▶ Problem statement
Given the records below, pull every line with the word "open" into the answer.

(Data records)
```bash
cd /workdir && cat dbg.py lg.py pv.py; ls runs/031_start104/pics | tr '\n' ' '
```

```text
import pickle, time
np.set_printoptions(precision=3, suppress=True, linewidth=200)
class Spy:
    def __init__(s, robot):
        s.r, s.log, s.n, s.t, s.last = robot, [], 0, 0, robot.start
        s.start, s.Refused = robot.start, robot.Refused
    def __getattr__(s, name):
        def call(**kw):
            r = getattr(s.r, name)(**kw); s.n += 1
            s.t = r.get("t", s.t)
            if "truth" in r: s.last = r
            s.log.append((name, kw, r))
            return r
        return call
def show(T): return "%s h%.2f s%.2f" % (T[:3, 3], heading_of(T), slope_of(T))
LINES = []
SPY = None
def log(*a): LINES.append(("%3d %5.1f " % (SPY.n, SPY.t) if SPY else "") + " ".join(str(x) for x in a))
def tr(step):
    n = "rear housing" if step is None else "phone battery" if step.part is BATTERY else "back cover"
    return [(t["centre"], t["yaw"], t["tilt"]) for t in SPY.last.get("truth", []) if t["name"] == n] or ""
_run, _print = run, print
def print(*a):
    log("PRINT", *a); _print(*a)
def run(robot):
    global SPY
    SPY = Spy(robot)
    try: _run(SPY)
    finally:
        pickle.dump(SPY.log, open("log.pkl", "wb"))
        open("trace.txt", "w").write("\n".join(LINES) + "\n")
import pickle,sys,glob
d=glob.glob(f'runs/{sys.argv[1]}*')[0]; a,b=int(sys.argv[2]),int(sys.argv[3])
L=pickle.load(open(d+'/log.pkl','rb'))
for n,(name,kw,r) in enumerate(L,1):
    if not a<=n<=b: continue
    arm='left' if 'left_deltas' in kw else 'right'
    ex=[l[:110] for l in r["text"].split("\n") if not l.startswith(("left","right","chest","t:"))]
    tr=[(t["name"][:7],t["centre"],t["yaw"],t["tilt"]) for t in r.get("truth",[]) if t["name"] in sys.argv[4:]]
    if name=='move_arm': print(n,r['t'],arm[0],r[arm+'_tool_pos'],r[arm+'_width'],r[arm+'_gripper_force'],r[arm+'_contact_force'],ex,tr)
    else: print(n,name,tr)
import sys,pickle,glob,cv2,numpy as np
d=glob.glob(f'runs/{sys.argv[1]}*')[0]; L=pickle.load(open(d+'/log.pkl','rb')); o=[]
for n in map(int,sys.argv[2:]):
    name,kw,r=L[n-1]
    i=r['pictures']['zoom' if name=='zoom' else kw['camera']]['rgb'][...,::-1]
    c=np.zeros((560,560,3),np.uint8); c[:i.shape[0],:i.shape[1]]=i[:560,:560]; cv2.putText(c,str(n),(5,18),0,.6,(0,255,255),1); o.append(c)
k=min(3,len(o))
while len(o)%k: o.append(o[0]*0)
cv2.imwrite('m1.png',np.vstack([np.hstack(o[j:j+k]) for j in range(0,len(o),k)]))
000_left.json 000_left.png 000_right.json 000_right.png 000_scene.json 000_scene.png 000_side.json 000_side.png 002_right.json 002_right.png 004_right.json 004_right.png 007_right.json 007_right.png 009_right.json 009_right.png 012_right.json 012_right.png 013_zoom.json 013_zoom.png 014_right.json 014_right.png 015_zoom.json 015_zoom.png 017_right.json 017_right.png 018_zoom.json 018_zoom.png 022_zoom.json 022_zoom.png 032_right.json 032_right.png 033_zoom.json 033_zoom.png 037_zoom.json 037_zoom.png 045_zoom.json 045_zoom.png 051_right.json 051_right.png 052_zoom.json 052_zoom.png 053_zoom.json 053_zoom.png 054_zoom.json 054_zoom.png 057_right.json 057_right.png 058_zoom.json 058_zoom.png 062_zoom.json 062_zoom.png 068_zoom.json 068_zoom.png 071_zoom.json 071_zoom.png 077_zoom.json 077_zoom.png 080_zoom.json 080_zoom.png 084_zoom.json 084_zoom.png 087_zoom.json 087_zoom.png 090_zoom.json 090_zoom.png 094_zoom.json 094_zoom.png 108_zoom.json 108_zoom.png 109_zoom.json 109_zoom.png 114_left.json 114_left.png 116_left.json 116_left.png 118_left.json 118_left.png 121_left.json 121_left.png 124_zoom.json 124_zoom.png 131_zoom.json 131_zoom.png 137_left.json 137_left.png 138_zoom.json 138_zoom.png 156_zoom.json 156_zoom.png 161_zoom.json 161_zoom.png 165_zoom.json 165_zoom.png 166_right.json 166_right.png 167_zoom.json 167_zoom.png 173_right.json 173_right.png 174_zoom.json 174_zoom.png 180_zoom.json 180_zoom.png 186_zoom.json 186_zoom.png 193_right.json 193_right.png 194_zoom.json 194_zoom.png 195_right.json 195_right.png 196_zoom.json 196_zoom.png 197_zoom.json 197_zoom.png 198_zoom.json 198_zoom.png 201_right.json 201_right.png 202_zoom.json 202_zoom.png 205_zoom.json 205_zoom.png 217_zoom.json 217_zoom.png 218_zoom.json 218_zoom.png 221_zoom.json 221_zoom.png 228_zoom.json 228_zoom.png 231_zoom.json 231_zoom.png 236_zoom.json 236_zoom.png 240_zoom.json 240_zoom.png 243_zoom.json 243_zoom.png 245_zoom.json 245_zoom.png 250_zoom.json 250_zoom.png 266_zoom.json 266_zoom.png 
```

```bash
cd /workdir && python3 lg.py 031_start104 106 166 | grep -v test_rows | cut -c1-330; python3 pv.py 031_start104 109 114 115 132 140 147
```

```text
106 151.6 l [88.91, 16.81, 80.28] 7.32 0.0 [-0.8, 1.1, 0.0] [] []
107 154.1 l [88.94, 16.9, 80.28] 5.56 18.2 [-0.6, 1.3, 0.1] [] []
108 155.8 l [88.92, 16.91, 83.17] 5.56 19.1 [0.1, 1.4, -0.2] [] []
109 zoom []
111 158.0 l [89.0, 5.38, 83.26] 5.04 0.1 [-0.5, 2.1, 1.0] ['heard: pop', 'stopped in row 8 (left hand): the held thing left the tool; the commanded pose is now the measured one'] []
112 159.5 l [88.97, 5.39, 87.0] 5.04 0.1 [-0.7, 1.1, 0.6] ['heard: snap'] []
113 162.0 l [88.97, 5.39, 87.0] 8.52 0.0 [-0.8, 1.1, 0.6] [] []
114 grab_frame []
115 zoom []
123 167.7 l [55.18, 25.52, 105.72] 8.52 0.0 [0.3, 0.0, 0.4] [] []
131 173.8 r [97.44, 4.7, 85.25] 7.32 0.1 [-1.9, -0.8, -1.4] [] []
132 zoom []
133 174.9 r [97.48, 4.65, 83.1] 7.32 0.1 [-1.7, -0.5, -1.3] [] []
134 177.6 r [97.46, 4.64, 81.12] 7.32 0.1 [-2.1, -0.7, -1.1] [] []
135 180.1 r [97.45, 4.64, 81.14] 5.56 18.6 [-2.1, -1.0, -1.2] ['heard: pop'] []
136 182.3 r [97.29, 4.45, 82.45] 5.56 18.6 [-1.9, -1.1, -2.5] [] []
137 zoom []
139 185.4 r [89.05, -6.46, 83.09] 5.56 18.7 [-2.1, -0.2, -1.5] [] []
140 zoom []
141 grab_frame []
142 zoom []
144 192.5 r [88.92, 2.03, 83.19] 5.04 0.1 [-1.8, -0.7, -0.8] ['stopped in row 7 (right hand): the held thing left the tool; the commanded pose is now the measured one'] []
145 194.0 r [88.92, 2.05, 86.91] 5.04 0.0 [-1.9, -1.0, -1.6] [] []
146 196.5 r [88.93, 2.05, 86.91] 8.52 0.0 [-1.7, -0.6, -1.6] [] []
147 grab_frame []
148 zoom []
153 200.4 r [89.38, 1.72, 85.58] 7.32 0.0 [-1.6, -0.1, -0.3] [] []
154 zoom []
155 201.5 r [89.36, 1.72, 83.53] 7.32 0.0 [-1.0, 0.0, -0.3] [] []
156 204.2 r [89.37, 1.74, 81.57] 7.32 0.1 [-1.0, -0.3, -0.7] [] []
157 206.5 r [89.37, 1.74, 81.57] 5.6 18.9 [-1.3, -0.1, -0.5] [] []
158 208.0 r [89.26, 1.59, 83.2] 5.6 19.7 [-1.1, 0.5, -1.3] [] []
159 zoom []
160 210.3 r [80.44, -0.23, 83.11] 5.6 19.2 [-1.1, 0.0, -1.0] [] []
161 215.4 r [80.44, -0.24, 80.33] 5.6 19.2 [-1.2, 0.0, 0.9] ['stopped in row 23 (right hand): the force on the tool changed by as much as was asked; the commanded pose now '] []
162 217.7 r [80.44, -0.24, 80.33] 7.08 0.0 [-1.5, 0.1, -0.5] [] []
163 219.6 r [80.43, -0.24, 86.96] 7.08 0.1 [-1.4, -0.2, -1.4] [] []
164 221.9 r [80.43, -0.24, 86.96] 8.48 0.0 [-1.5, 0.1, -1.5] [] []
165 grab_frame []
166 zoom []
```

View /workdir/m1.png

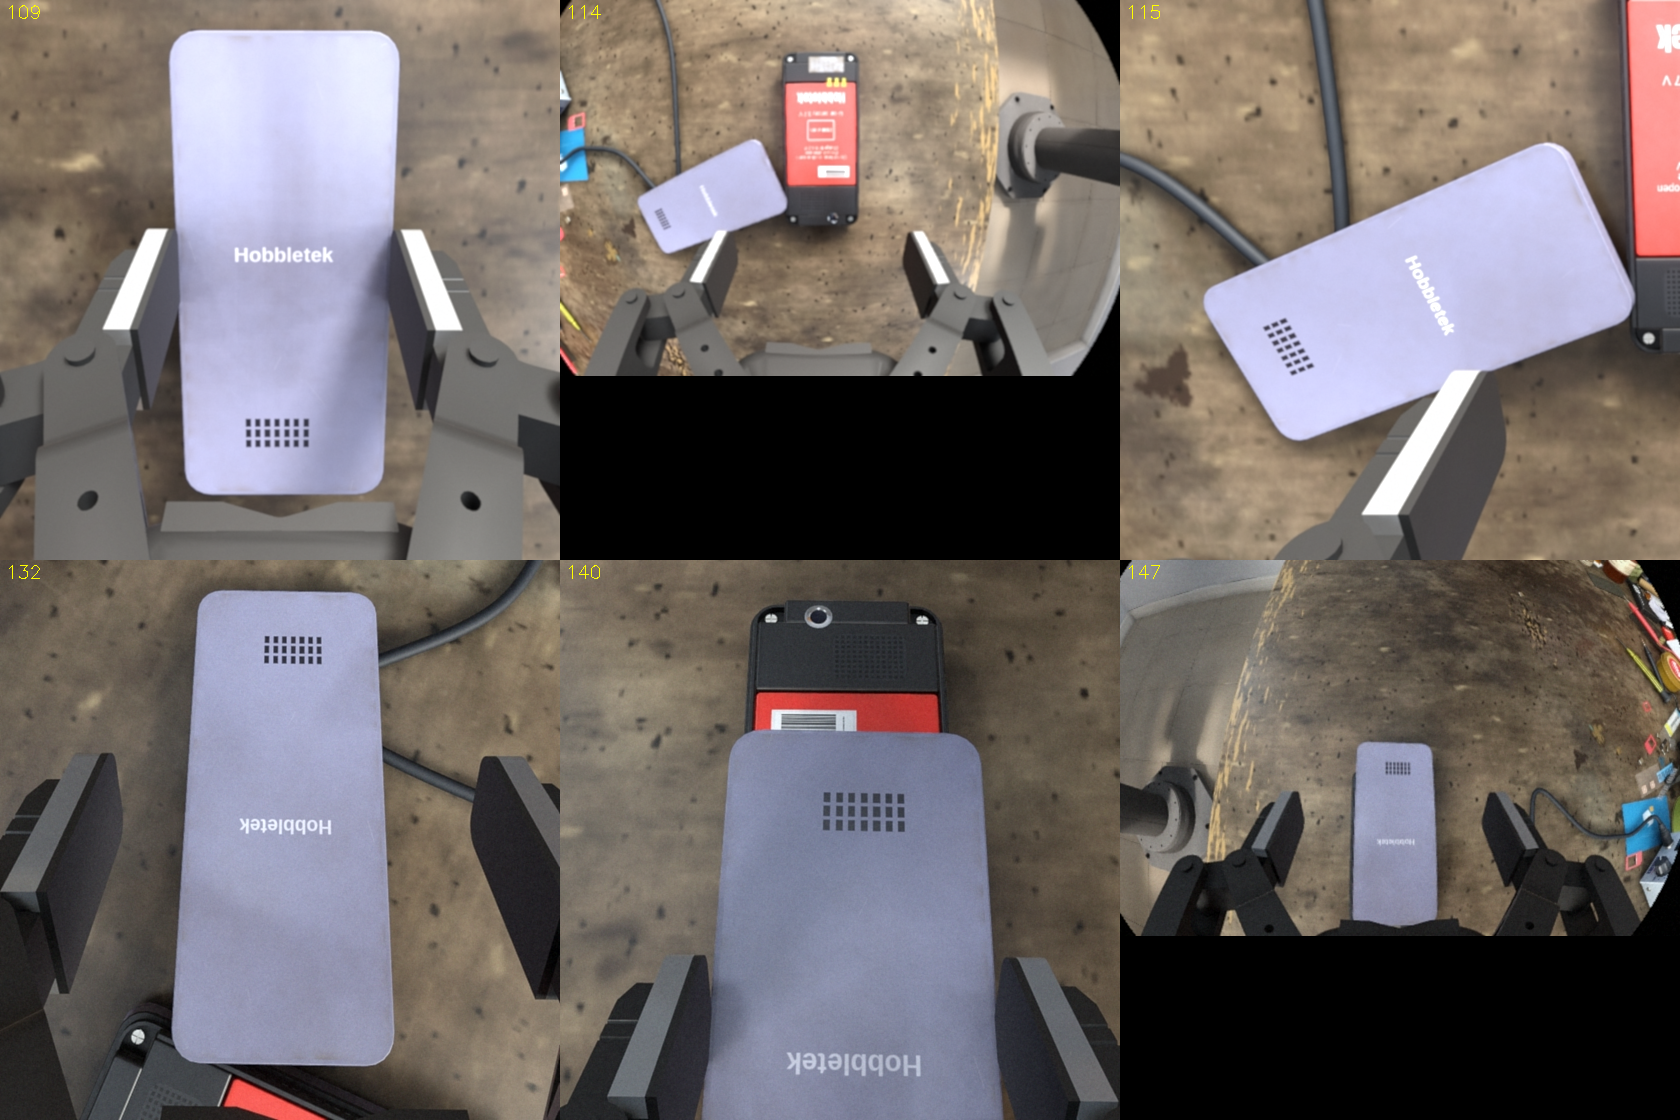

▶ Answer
        pickle.dump(SPY.log, open("log.pkl", "wb"))
        open("trace.txt", "w").write("\n".join(LINES) + "\n")
L=pickle.load(open(d+'/log.pkl','rb'))
d=glob.glob(f'runs/{sys.argv[1]}*')[0]; L=pickle.load(open(d+'/log.pkl','rb')); o=[]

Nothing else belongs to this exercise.